The Super Learner ensemble produces prediction intervals with finite-sample coverage by weighting learner conformity scores.

A machine-rendered reading of the paper's core claim, the machinery that carries it, and where it could break.

The paper proposes integrating conformal prediction into the Super Learner by applying the ensemble's weights to combine conformity scores from each learner through a weighted majority vote. This construction mirrors the original Super Learner framework and yields intervals for continuous outcomes with coverage guarantees under exchangeability and related conditions.
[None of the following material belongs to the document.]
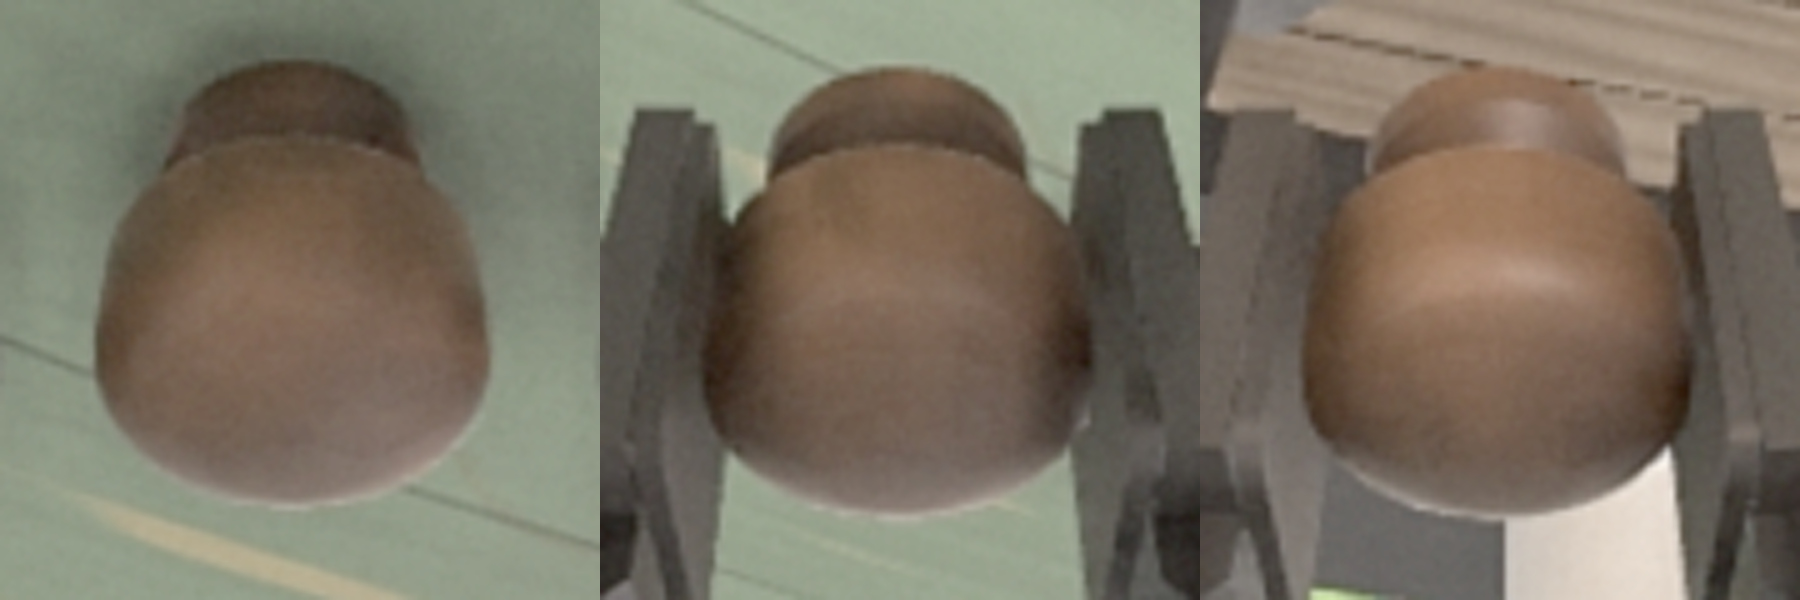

Simulations confirm valid coverage with performance close to the ideal mechanism, and the method is demonstrated on a medical dataset for predicting creatinine levels from socio-demographic, biometric, and lab data.

Core claim

By mirroring the Super Learner weighting on learner-specific conformity scores and combining them via weighted majority vote, the resulting intervals achieve finite-sample coverage guarantees for continuous outcomes under exchangeability, potential violations, heteroscedasticity, sparsity, and other distributional heterogeneity.

What carries the argument

Weighted majority vote of learner-specific conformity scores that reuses the Super Learner's performance-based weights.

If this is right

  • The intervals maintain valid finite-sample coverage under exchangeability and mild violations.
  • Simulations show competitive performance relative to the true data-generating process.
  • The approach applies directly to regression tasks with non-linear effects, interactions, sparsity, heteroscedasticity, and outliers.
  • It produces usable intervals in medical prediction settings such as creatinine level estimation.

Where Pith is reading between the lines

These are editorial extensions of the paper, not claims the author makes directly.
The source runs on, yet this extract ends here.